- Teepe Pillar Location within Wyoming Teepe Pillar Location within the United States

Highest point
- Elevation: 12,271 ft (3,740 m)
- Prominence: 186 ft (57 m)
- Coordinates: 43°44′09″N 110°48′03″W﻿ / ﻿43.73583°N 110.80083°W

Geography
- Location: Grand Teton National Park, Teton County, Wyoming, U.S.
- Parent range: Teton Range
- Topo map: USGS Grand Teton

Climbing
- First ascent: 1930 by Robert Underhill & Kenneth Henderson
- Easiest route: Technical, class 5.4 to 5.8

= Teepe Pillar =

Mountain in Wyoming, United States

Teepe Pillar (12271 ft) is located in the Teton Range, Grand Teton National Park, Wyoming, immediately south of Grand Teton. The peak is the seventh highest in the Teton Range. Teepe Pillar is separated from Grand Teton by a col which drops sharply to the east and west. Northeast of and well below the summit, the Teepe Glacier is situated in a cirque. From Jackson Hole, Teepe Pillar is difficult to observe except from the northeast as it is hidden from view by Disappointment Peak.

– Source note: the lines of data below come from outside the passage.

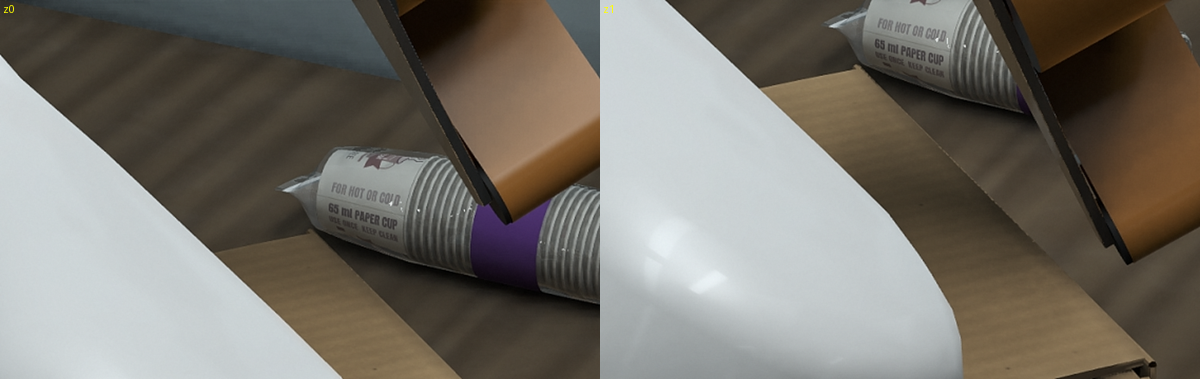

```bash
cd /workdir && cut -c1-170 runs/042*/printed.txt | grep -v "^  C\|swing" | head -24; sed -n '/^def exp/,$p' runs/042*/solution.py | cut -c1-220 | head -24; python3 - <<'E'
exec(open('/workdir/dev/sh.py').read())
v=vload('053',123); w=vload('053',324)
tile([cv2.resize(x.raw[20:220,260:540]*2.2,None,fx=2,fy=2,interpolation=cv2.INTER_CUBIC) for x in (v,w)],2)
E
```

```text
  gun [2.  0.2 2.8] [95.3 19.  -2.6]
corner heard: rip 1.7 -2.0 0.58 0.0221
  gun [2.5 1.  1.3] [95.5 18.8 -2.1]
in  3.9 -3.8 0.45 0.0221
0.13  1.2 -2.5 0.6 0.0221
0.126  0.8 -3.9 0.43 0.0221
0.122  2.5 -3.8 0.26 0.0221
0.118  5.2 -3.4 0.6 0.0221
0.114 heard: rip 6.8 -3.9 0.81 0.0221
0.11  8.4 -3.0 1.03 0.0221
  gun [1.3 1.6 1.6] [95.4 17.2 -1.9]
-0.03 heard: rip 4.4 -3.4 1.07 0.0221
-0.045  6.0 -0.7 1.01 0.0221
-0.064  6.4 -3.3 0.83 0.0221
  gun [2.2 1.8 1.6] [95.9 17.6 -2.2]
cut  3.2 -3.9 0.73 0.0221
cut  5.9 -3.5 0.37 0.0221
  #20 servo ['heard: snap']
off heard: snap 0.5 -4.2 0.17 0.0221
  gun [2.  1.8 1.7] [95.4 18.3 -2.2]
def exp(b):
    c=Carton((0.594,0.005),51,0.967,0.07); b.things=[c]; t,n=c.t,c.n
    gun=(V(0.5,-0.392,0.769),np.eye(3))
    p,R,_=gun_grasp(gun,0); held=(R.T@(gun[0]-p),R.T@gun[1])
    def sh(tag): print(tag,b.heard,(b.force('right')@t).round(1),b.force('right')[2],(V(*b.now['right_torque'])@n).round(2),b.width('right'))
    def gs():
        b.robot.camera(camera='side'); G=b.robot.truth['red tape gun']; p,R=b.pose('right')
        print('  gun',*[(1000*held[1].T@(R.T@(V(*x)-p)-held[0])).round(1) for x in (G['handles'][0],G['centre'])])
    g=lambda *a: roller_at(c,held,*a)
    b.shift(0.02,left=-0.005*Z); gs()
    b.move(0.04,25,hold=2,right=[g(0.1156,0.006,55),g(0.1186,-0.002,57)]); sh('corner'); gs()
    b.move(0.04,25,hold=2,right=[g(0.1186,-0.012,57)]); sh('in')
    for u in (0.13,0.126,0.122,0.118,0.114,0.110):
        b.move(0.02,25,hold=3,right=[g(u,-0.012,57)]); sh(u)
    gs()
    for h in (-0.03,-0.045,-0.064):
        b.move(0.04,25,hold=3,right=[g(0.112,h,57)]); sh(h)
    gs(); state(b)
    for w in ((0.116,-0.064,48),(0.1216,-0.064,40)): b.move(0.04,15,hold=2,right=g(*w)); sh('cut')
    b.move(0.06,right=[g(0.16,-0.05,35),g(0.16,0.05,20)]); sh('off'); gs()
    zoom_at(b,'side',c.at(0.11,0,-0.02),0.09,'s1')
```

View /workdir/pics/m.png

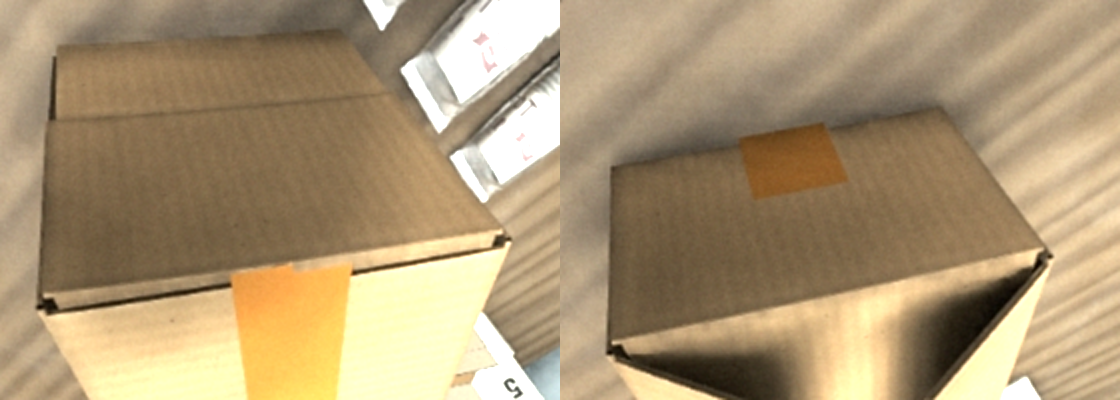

Best access to the summit is by way of Garnet Canyon to the Lower Saddle, a broad plateau which divides Grand Teton from Middle Teton. The summit is easiest to reach when approached from the west; however, true to its name, the pillar is a steep technical climb from every direction, involving up to 5 pitches at Class 5.4 to reach the summit.